By Antoinette Y. Sendolo
Though Liberia has won the fight against the Ebola virus, the issue of managing and accounting for funds and other materials donated during the fight remains a major concern for citizens.
During the outbreak of the Ebola virus in the country, both local and international partners took keen interest in helping to combat the virus through donations of vehicles, assorted food items amongst other anti-Ebola materials.
At the onset of the virus outbreak, the issue of vehicles especially ambulances to get patients to various health facilities was a major challenge because at that time, the country could not boast of a single ambulance; a situation that led to the death of several citizens, mainly residents of rural communities.
The General Service Agency (GSA) which is responsible to procure and manage all Government’s assets with efficiency and transparency received several vehicles from donors through the Ministry of Health for coding and afterwards be used for the fight against the virus.
According to the Head of GSA, Madam Mary Broh, the Agency recorded 317 vehicles to be used for the fight against the virus but disclosed that the records from recent audit shows a lesser number of vehicles something she said needs serious attention.
“I think something went wrong because the vehicles’ figure from the audit is far different from the record we have here at the General Service Agency,” Madam Broh said.
The GSA boss also disclosed that the Center for Disease Control (CDC) gave 82 vehicles to the government to enhance the fight against the virus but the status of those vehicles is yet to be determined noting that no one can give account for them.

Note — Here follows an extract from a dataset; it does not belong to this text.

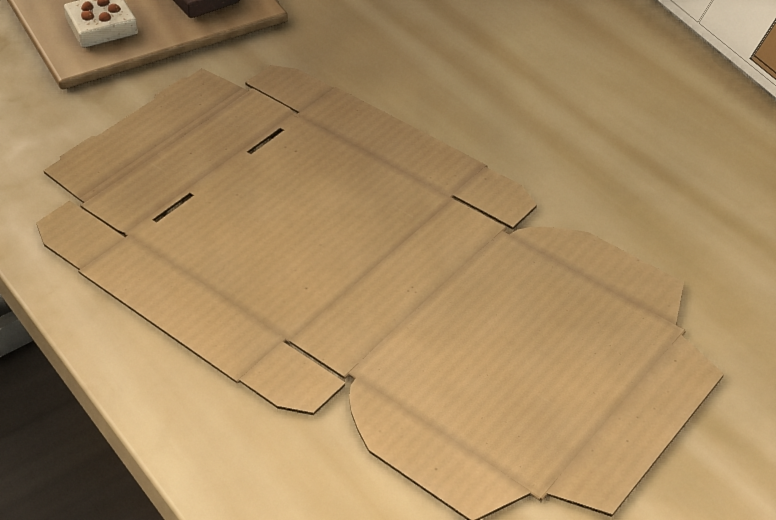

“The government received many vehicles and bikes from different institutions but right now we don’t have information on some of those items because most of the donations did not come directly to the GSA. We were only responsible for registration and coding. All the vehicles we got were distributed across the country in order for people to have easy access to health centers in their towns,” she explained.
Madam Broh added that apart from the vehicles given by the Center for Disease Control, twenty vehicles came from the Chinese and the Fula; Lebanese and Indian communities brought in some vehicles which were also sent to the counties but she could not give exact numbers.
“When the vehicles came in, due to the high death rate in the rural areas, most of the vehicles were given to county health teams to help them get to suspected patients on time,” Broh explained.
The head of GSA admitted that though the record from the audit seems different, the process of retrieving the vehicles that were given out is a major challenge for the government.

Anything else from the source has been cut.